Un país en la cocina
Después de rasgar con un cuchillo de Albacete cada una de las tirantes fibras de este guiso de ideologías, creo que ya sé por qué los realities de cocina, tan inocentes en apariencia, escalofrían más que los abiertamente salvajes. Tomemos como muestra La última cena, el programa de Telecinco en el que los cocineros son, básicamente, los colaboradores de Sálvame. Hace años Jorge Javier Vázquez dijo que él hacía “neorrealismo televisivo”, pero lo de Chelo García Cortés lamiéndole la calva a Kiko Matamoros está más cerca de Pasolini que de Rossellini. Felizmente, cabría añadir. Cuando vemos a sus gladiadores sacarse los ojos por un filete nos parece estar entrando en otra dimensión, una realidad paralela.

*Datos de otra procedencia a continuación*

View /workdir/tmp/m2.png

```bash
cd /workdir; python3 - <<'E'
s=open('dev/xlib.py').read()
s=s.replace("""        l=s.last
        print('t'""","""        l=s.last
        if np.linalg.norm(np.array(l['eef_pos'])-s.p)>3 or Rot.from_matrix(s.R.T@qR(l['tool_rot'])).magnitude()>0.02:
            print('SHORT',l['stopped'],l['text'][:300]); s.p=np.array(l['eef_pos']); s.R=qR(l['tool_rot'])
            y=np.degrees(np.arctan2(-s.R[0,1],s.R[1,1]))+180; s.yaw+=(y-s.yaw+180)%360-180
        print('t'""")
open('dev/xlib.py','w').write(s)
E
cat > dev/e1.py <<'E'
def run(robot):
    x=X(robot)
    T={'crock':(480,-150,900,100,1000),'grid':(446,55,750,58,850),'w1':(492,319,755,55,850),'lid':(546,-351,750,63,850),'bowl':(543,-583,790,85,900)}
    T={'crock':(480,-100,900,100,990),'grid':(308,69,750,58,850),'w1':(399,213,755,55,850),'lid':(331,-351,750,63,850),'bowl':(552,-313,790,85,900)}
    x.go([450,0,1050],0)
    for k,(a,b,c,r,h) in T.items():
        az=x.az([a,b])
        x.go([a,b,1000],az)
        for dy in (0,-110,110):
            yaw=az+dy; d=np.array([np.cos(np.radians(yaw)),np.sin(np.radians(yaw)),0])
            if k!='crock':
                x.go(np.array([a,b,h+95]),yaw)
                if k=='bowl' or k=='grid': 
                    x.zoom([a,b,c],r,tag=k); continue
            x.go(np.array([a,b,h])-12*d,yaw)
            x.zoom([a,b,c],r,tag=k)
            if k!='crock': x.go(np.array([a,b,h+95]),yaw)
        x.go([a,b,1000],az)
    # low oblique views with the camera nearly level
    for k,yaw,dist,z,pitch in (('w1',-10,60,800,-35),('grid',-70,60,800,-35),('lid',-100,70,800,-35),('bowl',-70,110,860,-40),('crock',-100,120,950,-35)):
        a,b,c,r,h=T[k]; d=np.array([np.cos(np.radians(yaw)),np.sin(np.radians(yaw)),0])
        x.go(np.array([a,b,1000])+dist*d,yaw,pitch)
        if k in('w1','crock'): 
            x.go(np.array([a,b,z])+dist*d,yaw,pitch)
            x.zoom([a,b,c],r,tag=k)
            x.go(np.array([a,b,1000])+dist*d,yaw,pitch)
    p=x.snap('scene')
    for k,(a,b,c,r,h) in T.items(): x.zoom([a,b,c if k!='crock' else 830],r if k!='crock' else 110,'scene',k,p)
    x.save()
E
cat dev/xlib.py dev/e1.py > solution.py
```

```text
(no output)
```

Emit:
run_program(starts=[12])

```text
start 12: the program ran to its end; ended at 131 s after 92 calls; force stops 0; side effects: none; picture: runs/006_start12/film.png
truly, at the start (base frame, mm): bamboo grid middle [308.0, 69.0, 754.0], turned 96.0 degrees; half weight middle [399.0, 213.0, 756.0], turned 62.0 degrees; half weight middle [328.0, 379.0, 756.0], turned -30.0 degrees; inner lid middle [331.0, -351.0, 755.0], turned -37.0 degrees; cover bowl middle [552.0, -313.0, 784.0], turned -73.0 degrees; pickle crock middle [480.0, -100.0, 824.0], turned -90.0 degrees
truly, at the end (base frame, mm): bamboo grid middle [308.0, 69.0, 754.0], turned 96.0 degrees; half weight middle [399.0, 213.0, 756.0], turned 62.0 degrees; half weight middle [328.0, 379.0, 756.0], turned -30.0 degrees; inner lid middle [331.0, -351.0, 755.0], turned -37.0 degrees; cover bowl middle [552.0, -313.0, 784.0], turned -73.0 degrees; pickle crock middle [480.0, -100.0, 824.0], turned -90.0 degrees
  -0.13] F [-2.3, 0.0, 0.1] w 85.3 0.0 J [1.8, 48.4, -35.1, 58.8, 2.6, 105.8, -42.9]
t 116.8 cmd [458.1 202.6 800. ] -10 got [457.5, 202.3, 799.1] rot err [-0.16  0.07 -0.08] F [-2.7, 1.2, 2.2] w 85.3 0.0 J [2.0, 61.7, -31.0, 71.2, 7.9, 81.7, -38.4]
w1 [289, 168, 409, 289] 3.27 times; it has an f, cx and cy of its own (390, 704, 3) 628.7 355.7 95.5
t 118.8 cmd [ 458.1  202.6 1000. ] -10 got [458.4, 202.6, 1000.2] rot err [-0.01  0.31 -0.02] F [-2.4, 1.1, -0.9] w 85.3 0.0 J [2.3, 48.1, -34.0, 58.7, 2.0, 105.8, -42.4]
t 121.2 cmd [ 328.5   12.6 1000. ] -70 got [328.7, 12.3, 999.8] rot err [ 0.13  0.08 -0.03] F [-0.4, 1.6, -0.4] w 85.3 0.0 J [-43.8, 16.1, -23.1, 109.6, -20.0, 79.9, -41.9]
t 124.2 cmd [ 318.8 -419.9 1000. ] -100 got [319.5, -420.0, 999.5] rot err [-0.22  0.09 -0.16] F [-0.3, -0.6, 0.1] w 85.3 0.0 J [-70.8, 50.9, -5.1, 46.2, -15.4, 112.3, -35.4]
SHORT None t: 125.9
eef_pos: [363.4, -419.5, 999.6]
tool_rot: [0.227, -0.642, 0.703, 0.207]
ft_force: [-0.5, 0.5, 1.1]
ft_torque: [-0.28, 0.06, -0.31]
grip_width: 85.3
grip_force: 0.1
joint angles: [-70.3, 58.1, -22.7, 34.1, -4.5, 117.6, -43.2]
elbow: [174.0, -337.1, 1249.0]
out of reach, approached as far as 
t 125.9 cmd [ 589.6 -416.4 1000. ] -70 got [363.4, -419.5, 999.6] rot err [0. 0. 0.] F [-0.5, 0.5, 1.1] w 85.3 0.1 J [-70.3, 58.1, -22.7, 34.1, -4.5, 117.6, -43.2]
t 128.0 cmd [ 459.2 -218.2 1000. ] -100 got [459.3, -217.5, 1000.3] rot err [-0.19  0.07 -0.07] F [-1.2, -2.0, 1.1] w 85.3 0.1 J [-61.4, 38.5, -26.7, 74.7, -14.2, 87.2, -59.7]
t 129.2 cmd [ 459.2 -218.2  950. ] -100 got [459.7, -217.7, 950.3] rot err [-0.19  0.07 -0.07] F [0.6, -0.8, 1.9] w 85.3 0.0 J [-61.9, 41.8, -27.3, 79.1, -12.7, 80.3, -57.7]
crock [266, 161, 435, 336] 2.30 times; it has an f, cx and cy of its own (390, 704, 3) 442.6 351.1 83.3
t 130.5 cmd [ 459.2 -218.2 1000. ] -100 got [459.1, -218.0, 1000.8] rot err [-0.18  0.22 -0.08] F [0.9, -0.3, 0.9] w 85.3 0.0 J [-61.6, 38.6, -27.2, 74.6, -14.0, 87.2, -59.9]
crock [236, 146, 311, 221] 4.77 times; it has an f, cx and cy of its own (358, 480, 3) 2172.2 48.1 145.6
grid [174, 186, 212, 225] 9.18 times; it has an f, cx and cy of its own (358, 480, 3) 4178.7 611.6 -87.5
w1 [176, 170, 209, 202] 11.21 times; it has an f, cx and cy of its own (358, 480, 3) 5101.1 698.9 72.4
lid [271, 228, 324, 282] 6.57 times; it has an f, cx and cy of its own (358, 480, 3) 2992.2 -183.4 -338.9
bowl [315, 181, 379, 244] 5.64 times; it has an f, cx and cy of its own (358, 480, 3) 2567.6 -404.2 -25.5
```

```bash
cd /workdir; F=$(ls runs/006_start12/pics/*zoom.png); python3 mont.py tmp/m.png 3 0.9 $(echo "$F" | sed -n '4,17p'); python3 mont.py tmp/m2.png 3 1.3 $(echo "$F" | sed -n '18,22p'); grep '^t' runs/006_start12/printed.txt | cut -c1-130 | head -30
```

Por el contrario, cuando vemos a Samantha Vallejo-Nágera, Jordi Cruz y Pepe Rodríguez echándole la bronca a alguien por no haberse esforzado lo suficiente con una vichyssoise, podríamos estar asistiendo a una escena cotidiana de cualquier oficina de España. Por ejemplo, la nuestra. Y uno no pone la tele para volver a ver a su jefe, aunque gran parte del censo social demuestre esa compulsión cada vez que se miden las audiencias o se nos convoca al colegio electoral.
Nadie debería extrañarse. No somos lo que comemos, pero sí lo que votamos, y ya Ferran Adrià dijo, en conversación reciente con Gabriel Rufián, la frase que lo resume todo, desde su cocina a la nuestra, pasando por la de MasterChef: "Un país es como una gran empresa".